As a national document, the constitution of a democratic society must settle public power in a manner that avoids concentrating authority in any one segment of a political system. In no small way, the Constitution comprehensively failed this basic test. Notwithstanding theoretical delineations between the traditional arms of a democratic polity, and the Constitution’s self-serving claim of separating power, the reality is completely different. Not only are the Legislative and Judicial branches accorded inferior status in the Constitution by making both ultimately answerable to the Executive, critical independent agencies necessary to the proper functioning of a democratic society are all similarly degraded by sourcing the exclusive appointing and removal authority in the President.

In a nutshell, meaningful national power is entirely concentrated in the Presidency. In the most benign hands, such concentration of public power can only erode the freedoms essential to creating and nurturing a democratic society. Additionally, there are express contradictions between key Constitutional provisions, as well as considerable fluff in need of pruning from such a vital document. There is therefore a compelling need to retreat from the brazen amalgamation of public power in one branch of government, and this by the supreme law. Public power must be sensibly demarcated, and properly shared between fully independent and internally self-governing branches of government.
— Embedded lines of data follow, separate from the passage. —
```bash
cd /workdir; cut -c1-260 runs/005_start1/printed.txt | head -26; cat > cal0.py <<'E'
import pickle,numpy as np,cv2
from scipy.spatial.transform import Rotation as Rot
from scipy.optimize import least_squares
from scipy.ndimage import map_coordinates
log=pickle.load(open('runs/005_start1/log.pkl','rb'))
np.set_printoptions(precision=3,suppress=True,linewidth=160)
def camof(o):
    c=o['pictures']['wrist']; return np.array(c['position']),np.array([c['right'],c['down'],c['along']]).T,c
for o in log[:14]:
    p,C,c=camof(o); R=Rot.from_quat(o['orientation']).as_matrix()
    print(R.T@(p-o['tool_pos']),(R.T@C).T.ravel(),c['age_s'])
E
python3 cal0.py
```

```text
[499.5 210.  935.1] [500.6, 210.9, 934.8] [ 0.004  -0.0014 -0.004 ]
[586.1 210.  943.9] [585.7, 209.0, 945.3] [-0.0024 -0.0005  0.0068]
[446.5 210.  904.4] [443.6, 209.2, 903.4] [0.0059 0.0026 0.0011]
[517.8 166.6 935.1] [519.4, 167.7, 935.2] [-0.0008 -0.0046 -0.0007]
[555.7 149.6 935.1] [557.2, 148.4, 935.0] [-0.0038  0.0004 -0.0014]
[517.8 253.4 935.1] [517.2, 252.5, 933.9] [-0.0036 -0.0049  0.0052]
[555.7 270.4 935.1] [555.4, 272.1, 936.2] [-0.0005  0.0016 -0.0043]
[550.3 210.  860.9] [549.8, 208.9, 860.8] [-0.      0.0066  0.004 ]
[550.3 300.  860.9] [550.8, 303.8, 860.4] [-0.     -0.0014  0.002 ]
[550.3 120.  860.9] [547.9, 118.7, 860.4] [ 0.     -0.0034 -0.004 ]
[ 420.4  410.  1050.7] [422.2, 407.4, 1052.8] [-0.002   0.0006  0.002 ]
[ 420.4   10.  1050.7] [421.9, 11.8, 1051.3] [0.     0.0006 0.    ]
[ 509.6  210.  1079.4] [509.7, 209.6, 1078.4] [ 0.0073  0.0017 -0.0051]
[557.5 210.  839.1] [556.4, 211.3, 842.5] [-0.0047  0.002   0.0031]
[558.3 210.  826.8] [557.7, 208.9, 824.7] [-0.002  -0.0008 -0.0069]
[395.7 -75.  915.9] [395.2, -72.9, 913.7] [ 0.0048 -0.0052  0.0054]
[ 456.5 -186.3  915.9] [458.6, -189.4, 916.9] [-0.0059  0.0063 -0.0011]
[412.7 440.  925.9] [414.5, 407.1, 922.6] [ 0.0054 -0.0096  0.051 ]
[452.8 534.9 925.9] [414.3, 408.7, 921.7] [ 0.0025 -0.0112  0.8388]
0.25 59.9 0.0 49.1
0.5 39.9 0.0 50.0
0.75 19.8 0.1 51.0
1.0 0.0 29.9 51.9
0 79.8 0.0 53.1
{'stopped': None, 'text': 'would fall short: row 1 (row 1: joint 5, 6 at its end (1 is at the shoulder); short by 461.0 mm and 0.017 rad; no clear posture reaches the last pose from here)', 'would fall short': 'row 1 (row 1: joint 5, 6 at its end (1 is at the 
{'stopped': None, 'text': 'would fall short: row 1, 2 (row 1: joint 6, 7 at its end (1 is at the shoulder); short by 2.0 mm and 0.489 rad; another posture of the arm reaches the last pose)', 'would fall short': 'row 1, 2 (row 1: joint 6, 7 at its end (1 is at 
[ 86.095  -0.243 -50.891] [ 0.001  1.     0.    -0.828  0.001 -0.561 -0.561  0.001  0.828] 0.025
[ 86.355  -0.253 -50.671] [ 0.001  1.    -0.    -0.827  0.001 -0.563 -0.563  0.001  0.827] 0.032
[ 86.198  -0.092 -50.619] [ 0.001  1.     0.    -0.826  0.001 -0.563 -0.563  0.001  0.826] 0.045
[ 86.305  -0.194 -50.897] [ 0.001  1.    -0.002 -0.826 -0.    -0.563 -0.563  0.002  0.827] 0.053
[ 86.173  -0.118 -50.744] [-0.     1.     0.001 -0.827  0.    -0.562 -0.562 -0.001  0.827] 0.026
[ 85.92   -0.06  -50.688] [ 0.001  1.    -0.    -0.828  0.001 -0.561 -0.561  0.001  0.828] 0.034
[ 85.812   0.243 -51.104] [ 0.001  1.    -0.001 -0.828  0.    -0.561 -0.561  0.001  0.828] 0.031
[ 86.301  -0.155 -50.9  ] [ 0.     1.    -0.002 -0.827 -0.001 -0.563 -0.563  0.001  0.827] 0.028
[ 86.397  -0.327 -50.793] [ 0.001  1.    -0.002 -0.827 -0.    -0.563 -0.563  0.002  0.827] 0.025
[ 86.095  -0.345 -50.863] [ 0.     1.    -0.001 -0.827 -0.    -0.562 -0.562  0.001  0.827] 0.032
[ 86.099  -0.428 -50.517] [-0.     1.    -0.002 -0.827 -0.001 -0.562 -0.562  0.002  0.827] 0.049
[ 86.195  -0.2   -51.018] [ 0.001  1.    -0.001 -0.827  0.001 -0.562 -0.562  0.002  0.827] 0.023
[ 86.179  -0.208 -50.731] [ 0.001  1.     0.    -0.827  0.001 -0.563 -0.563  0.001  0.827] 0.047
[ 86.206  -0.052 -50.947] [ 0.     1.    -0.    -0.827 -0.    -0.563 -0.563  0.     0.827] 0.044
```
A new constitution must create efficacious independent agencies, and it must be internally coherent, much shorter, democratically robust, and rule of law compliant.

In our context, it is an absolute nonsense to talk about framers in terms of this Constitution. It has no grand structure, no overarching philosophy running through its letter or spirit. What the Constitution does, and this in spectacular fashion, is concentrate power in the puppeteer of the day, the grandmaster and totalitarian political midwife who was present at the critical juncture of its creation. As he was interested, had absolute power, and wielded the veto, the resulting product was way short of the minimum standards a document like a national constitution must acquire to pass the requisite test of balance and neutrality, a document, so to speak, that can serve as a fitting legacy for posterity.

Unsurprisingly, what resulted is a document with immense potential for violence against the citizen, and of stalemate and paralysis in public life. A crisis, any crisis in governance is therefore only solvable via the agency of raw power, not through the more sublime avenues of political and legal negotiation in a public environment equally responsive to the legitimate needs of all its members. Undoubtedly, The Gambia’s “…successor arrangements to dictatorship…” is yet to materialise. Its current Constitution cements dictatorship spectacularly!

And so I concur wholly with Foday Samateh, the eminent essayist and literary scholar that what The Gambia needs is nothing short of a new framework document, a constitution that can serve as a reliable handmaiden of democratic governance for centuries to come.

The Gambia must move away from the prescriptive form of constitutional engineering, a task achievable only through shedding the excess fat in the Constitution. We must create a constitution grounded in “principles rather that specifics”, and this “to avoid binding the future with a code of precise instructions” for precision, undoubtedly, “is the enemy of permanence. Detailed rules, which necessarily reflect the limited vision of any age, become obsolete as circumstances change”. There are universal values The Gambia’s new constitution must protect.

And Gambia must prepare great judges able to grapple with the rigorous intellectual challenges endemic in the philosophical fabric of constitutionalism and the rule of law.
On treason, there is no chance in law and sovereign doctrine. The Constitution deserves flushing!